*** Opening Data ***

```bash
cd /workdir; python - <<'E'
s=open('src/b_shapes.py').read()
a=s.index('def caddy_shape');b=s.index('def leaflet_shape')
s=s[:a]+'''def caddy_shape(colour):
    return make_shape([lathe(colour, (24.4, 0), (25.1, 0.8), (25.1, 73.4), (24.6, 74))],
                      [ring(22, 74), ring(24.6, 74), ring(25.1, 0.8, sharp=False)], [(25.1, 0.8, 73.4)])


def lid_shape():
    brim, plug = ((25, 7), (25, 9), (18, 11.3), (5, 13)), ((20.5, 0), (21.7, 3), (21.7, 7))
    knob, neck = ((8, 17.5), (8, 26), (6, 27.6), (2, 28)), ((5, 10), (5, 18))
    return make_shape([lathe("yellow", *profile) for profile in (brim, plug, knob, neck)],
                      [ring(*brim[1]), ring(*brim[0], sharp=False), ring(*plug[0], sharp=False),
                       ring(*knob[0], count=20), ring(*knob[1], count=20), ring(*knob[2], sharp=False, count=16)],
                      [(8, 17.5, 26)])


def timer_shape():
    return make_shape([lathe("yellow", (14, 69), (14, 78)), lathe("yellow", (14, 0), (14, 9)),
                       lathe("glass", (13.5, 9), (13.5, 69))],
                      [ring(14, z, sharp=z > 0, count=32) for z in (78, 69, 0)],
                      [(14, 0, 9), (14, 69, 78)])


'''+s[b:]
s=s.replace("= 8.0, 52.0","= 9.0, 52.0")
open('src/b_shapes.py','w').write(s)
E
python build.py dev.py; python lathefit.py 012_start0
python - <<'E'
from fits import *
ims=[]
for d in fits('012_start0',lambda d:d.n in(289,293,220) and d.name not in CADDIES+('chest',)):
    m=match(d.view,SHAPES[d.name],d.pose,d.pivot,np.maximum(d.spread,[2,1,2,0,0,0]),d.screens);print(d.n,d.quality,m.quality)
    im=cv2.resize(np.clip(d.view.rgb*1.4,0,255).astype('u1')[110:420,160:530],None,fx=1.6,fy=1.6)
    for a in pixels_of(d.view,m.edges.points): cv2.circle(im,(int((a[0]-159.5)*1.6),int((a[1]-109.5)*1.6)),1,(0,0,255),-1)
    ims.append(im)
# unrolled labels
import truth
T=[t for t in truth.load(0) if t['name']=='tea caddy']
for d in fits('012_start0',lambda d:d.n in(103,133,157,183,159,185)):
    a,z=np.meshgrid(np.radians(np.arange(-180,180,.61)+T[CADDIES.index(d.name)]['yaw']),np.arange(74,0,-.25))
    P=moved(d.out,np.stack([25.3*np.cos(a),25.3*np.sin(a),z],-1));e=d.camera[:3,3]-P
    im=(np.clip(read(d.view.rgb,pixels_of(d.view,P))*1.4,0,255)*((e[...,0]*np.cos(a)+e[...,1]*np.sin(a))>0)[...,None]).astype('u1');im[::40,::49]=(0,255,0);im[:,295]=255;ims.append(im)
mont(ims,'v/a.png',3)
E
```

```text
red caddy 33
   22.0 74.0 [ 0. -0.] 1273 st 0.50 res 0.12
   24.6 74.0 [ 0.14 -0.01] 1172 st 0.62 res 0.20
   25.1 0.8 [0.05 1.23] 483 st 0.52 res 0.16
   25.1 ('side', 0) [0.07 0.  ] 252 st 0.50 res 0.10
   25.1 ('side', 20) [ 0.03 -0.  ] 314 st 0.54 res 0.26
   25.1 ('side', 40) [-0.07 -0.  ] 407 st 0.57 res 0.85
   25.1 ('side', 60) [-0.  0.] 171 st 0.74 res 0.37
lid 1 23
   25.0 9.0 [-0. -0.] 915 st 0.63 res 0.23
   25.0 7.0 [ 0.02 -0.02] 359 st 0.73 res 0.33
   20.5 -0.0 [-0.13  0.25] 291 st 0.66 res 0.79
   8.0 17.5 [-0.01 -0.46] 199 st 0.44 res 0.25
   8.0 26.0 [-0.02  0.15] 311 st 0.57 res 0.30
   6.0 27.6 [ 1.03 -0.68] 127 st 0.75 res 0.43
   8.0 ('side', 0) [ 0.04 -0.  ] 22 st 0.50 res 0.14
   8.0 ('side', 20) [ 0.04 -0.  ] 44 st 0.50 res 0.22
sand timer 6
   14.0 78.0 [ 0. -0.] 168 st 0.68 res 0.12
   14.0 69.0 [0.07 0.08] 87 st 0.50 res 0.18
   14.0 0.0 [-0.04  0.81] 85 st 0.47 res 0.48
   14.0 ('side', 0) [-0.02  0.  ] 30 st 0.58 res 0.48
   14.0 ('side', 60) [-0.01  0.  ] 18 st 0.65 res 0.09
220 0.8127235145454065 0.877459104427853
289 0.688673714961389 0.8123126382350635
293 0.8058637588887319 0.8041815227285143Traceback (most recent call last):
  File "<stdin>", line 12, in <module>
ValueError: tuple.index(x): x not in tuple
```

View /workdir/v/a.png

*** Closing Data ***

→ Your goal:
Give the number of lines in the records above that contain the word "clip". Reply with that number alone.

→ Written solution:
2